BTC has it all: behind the scenes shenanigans of the rich and famous and the manipulation of public personas by same. While Behind the Candelabra may be the gayest film you’ll see this year this particular story of romance, which literally includes a sobbing deathbed confession, would ring true with any gender. Like many great love affairs the relationship is based on one person having true admiration for the other, while the other lusts mightily at the other’s youthful beauty. In many ways Damon is a male Adonis and Douglas is an archetypal libertine. In fact, Liberace displays such a hyperactive sex drive in BTC that it’s easy to believe that in real life, just like Elvis, Liberace was born with a twin that died at birth.

Under the helm of Steven Soderbergh the proceedings bubble with eloquent sequences that establish characters like a rousing opening scene that has Thorson seeing Liberace in Vegas for the first time. We see the master showman that Liberace is, and the call and response he elicits from the crowd that includes his mother (Debbie Reynolds). But other scenes provide a horrific slant, such as a montage of plastic surgery procedures that are just downright graphically grizzly. Yet other scenes mock the pretention of celebrity and the media by observing it with an aloof glance. Liberace not only indulged in the nip-tuck, he also had his surgeon (Rob Lowe) reconfigure Thorson’s face so his lover/chauffeur would look more like him. Thorson laments to one of his friends how he’s too young to need facial surgery and his friend whips back: “Honey, in gay years you’re Judy during the Sid Luft obese period.”

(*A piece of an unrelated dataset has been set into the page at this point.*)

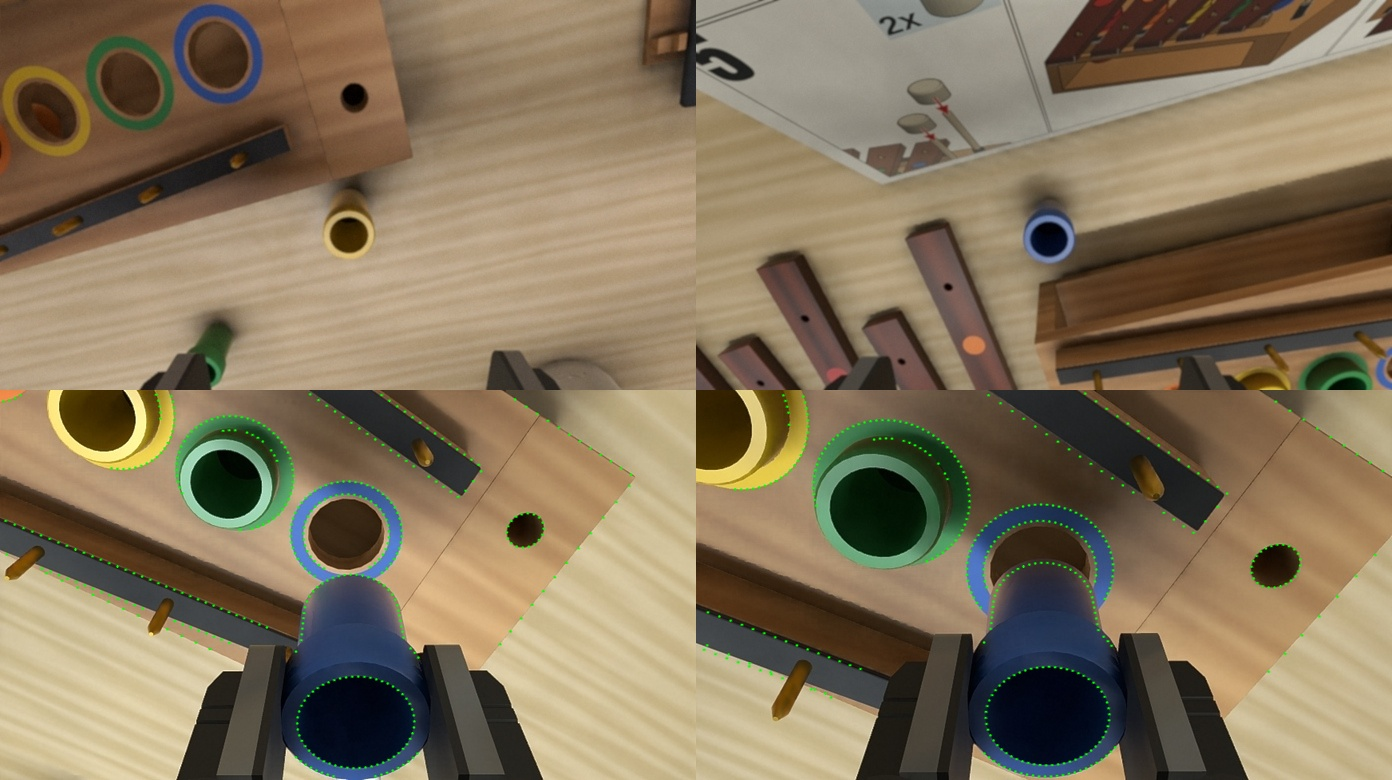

Other players include Dan Aykroyd, Scott Bakula, Nicky Katt, and also the awesome production design (Howard Cummings) and costuming (Ellen Mirojnick) should be noted since these departments provide their own version of character elements. I swear Reynolds with her old lade Polish accent sounds just like the Andy Kaufman “Latka” character. And Lowe gives what may be BTC’s best scene stealing sequence as a plastic surgeon whose face is so tight he looks like either an Asian villain (Fu Manchu) or that lady in Brazil, her own face pulled back so tight it had its own ponytail.

Soderbergh always reveals a game face as a director; he knows how to make a movie yet he also knows how not to spread on the empathy. You can watch his characters in their various webs of deceit from a comfortable distance. They can’t threaten our way of life and still we get to judge them in theirs. Liberace no matter what he was offstage was one of the great entertainers of our time, and quite the classically trained pianist. Behind the Candelabra will make the viewer want to brush up on Sonja Henie or Mad King Ludwig just to keep up with BTC’s many cultural references.